2. Before treatment, a thorough physical examination, including blood tests, chest radiographs (x-rays) and an electrocardiogram may be advised. An underlying liver or kidney disease may be treated first. It is my personal opinion that if my clinical instinct is that the patient can survive treatment we should proceed since most of the damage to the organs can be reversed with successful treatment.
3. Heartworm disease is very serious, and complications may arise during and after treatment. The doctor will discuss what to watch for after the initial phase of treatment.
4. Give all medication as directed. Call the doctor if you cannot give the medication.

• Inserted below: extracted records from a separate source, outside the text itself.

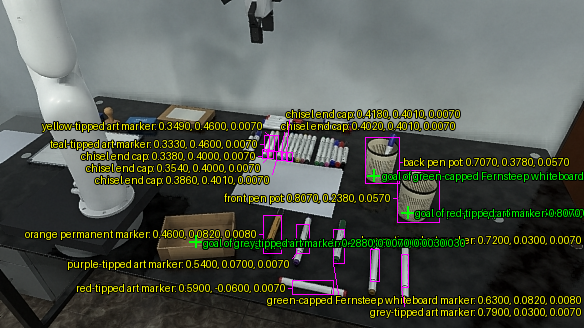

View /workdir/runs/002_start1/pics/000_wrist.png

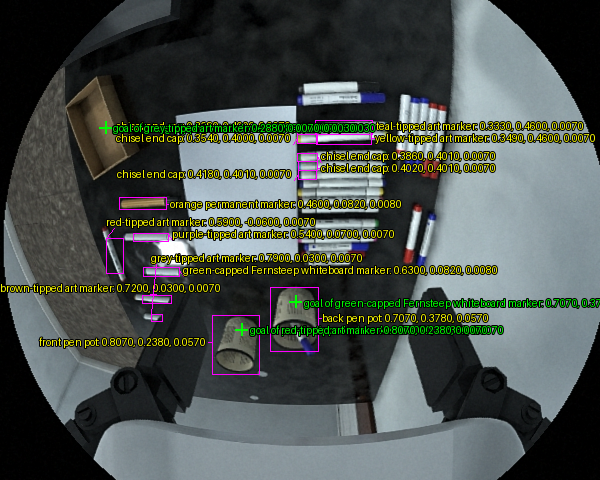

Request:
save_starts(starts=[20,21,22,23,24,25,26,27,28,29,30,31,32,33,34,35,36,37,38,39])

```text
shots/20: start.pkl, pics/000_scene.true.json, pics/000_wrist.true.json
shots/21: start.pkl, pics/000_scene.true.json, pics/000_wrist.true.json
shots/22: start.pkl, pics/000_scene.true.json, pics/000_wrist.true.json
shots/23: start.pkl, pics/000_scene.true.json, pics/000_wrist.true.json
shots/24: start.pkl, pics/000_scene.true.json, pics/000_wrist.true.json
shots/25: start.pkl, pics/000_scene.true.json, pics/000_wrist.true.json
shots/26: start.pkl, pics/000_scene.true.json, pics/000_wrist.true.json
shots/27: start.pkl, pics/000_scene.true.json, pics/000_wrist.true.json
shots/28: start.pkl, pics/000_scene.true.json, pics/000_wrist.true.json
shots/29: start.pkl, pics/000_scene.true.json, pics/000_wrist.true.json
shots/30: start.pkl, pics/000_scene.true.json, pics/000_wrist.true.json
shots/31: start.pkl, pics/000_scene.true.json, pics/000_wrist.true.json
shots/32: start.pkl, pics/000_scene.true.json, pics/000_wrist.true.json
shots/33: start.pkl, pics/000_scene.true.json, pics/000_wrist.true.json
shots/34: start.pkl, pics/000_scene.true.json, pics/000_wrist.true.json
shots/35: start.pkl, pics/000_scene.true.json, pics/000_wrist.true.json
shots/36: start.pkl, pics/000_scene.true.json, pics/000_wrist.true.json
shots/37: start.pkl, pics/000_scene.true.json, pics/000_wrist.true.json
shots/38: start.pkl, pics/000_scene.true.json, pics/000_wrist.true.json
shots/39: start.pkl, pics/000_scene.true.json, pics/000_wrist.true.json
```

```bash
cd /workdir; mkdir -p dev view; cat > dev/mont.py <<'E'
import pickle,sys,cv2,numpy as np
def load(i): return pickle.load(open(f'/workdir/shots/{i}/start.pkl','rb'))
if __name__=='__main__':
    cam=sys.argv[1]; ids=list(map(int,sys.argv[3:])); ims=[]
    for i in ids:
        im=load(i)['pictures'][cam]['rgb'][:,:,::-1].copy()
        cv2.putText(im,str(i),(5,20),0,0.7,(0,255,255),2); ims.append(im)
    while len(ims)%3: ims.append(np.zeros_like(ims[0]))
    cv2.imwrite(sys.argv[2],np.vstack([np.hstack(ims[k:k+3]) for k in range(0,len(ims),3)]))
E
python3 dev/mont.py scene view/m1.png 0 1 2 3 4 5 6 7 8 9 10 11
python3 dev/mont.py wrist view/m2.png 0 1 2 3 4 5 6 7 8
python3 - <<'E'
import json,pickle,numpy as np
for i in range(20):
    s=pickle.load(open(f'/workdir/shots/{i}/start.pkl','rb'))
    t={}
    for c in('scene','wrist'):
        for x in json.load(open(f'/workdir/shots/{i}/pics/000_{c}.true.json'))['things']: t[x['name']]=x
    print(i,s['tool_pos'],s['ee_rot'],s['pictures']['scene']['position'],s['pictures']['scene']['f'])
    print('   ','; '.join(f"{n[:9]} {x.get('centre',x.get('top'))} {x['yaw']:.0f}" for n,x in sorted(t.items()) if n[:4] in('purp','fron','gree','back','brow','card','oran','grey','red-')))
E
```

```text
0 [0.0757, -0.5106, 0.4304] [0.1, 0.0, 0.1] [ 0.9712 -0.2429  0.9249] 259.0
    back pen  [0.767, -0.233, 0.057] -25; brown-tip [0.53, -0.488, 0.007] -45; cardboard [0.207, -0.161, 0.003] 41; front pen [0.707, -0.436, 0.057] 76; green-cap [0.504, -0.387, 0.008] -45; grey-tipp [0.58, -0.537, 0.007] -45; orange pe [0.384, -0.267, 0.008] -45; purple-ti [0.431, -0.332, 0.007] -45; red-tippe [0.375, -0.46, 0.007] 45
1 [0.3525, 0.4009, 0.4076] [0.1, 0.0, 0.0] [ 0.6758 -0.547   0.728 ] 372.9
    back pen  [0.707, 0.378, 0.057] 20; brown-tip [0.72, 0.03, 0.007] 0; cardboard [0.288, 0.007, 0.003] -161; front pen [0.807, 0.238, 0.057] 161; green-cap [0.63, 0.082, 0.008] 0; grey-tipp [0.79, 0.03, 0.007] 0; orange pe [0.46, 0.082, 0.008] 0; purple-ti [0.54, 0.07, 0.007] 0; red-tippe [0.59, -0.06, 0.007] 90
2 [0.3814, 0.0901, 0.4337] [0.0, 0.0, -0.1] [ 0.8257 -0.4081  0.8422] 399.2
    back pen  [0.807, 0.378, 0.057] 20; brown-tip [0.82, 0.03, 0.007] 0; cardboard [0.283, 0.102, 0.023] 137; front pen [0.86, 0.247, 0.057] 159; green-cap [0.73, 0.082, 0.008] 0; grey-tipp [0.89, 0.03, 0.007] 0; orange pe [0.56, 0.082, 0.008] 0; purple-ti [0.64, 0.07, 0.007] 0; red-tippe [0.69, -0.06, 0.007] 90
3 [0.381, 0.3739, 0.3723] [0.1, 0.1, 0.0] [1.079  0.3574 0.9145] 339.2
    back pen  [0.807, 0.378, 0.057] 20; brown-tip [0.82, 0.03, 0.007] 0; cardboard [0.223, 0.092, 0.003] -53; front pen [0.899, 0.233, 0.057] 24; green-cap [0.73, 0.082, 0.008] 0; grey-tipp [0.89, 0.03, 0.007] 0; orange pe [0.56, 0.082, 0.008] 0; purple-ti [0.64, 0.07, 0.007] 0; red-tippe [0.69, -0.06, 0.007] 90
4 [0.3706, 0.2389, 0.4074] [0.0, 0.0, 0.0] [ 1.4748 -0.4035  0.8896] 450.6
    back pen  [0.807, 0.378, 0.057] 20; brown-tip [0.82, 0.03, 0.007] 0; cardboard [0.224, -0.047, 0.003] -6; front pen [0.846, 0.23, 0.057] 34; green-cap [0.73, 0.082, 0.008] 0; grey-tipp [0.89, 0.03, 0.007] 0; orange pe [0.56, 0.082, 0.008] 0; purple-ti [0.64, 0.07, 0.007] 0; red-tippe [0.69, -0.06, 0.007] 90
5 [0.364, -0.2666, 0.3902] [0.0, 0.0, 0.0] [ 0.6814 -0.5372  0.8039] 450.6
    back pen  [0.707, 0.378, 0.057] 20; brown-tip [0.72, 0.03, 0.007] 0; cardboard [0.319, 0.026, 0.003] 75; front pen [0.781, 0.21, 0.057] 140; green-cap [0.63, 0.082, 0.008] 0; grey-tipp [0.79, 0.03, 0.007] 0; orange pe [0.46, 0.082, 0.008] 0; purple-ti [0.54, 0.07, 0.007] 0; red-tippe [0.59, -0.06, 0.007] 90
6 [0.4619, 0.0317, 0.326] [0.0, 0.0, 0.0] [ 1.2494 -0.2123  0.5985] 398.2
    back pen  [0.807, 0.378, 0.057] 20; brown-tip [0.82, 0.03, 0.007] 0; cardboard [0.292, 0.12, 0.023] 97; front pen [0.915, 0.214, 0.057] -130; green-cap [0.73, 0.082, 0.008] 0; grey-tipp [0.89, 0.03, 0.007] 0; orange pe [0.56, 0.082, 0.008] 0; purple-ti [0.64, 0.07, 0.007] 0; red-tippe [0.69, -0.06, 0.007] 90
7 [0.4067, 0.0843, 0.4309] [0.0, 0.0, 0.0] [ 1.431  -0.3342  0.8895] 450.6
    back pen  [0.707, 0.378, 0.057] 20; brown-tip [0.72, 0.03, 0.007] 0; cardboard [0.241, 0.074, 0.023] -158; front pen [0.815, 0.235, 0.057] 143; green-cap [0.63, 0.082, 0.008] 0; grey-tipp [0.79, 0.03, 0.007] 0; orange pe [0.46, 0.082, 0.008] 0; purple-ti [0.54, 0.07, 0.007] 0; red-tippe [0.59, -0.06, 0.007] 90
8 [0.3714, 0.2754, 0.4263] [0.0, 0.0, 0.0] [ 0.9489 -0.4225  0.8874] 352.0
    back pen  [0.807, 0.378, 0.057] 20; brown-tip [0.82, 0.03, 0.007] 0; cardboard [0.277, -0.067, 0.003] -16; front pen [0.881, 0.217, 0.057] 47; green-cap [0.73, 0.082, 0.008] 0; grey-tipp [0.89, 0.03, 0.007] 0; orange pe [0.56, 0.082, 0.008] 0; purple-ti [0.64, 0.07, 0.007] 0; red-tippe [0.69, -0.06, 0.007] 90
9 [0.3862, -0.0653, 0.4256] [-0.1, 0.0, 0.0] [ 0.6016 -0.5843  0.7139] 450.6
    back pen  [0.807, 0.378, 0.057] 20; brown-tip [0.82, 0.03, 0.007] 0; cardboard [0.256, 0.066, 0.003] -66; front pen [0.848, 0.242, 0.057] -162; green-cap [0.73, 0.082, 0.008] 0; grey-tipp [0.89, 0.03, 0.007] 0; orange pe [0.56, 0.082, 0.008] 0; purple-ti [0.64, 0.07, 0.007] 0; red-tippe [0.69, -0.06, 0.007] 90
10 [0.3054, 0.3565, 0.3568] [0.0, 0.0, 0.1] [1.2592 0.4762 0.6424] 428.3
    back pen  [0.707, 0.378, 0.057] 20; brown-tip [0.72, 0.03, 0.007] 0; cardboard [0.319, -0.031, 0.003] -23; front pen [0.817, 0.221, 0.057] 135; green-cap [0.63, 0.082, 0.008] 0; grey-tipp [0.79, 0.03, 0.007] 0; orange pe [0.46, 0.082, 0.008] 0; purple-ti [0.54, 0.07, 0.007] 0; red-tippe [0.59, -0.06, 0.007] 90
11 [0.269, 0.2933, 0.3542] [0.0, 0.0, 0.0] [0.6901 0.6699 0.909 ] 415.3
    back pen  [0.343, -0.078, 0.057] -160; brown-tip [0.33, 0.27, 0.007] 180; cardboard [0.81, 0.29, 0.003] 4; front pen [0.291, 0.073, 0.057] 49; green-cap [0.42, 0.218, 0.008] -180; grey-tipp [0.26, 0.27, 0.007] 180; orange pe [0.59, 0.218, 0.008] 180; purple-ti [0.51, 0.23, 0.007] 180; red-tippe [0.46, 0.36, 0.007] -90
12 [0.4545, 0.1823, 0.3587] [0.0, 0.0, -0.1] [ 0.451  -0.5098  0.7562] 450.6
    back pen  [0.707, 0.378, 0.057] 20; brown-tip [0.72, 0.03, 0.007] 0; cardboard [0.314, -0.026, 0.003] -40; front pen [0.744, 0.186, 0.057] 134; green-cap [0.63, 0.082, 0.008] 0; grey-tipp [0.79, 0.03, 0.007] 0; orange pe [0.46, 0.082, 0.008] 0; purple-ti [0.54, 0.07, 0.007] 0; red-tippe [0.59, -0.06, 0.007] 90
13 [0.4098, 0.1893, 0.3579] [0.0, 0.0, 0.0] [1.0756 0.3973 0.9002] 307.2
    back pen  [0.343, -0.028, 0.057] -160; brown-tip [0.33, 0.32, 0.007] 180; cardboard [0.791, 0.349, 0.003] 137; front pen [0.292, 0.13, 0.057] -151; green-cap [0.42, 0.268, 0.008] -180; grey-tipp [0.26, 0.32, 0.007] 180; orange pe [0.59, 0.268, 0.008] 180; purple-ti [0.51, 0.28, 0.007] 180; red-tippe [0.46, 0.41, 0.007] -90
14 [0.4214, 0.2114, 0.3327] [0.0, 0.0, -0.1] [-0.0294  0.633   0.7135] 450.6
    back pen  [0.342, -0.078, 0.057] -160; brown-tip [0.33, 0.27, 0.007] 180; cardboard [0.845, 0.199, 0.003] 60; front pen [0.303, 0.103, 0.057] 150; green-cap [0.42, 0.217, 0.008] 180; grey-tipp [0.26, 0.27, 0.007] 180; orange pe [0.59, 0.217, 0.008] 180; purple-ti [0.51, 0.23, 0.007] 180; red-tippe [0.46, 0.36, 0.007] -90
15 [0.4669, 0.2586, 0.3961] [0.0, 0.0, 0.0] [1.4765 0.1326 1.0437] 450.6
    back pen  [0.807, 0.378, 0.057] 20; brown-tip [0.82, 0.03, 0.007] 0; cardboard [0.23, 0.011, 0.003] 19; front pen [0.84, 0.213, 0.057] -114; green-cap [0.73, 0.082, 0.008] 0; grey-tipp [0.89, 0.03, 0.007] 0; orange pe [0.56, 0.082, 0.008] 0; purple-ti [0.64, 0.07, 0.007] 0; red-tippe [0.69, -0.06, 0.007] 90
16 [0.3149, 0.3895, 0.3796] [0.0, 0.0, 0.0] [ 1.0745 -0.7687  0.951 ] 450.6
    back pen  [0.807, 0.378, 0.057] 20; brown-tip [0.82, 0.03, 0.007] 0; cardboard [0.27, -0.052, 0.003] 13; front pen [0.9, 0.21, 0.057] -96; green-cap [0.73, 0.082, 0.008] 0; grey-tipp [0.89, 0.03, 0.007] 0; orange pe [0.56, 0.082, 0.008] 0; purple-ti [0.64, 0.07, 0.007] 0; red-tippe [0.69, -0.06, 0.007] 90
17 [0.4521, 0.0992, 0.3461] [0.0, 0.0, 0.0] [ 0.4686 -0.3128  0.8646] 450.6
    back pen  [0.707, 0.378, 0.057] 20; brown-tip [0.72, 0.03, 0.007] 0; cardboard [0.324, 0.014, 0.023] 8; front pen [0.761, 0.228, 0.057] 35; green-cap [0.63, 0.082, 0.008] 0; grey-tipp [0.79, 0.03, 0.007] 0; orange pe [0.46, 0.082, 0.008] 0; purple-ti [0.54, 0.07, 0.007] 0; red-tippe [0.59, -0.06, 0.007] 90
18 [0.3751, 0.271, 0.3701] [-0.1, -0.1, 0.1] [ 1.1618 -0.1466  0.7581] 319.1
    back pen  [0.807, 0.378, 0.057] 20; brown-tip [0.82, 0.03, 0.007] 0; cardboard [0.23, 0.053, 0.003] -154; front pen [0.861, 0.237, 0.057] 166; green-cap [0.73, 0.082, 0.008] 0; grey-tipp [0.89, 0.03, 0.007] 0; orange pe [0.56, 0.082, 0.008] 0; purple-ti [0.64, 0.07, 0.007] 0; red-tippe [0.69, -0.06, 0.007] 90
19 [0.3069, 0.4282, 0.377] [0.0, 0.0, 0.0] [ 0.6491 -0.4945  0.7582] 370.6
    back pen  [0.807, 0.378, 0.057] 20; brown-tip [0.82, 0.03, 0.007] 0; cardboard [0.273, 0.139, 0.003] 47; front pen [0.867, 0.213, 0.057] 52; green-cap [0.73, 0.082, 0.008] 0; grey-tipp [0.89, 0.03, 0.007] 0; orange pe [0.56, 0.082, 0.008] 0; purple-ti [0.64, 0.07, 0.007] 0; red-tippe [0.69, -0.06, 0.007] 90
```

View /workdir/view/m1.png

5. Activity: Your pet's activity must be severely restricted for 4 weeks after treatment. Do your very best not to allow unrestricted running. There are some cases where confinement actually makes the dogs activity level increase. You must keep in mind that the heartworms are dying slowly during the weeks after the adult killing drugs are given. Since the worms are in the heart anything that increases cardiac output increase the chance of rapid release of dying worms and "parts" of worms being release out into the lung circulation.
6. We recomend aspirin therapy before (2 weeks) and after (2
weeks) the adult heartworms are treated. Some veterinarians, and
some "experts" do not feel that this is important. However,
we do feel that it protects against the likelyhood of clots being
formed as the worms release from the heart. The dosage of your
pet for two weeks before treatment will be __________ regular
strength or ___________ baby aspirin once daily for two weeks
before and after treatment. It is best to give aspirin with food
and when we say aspirin we MEAN aspirin (not any other pain releiver).
Improper dosage of aspirin can cause serious problems.
7. Special instructions: _________________________________________________________
Notify the Doctor if Any of the Following Occur:
* Your pet refuses to eat.
* Your pet has diarrhea or vomiting, or seems in pain.
* Your pet coughs frequently or has trouble breathing.
* There is a change in your pet's general health.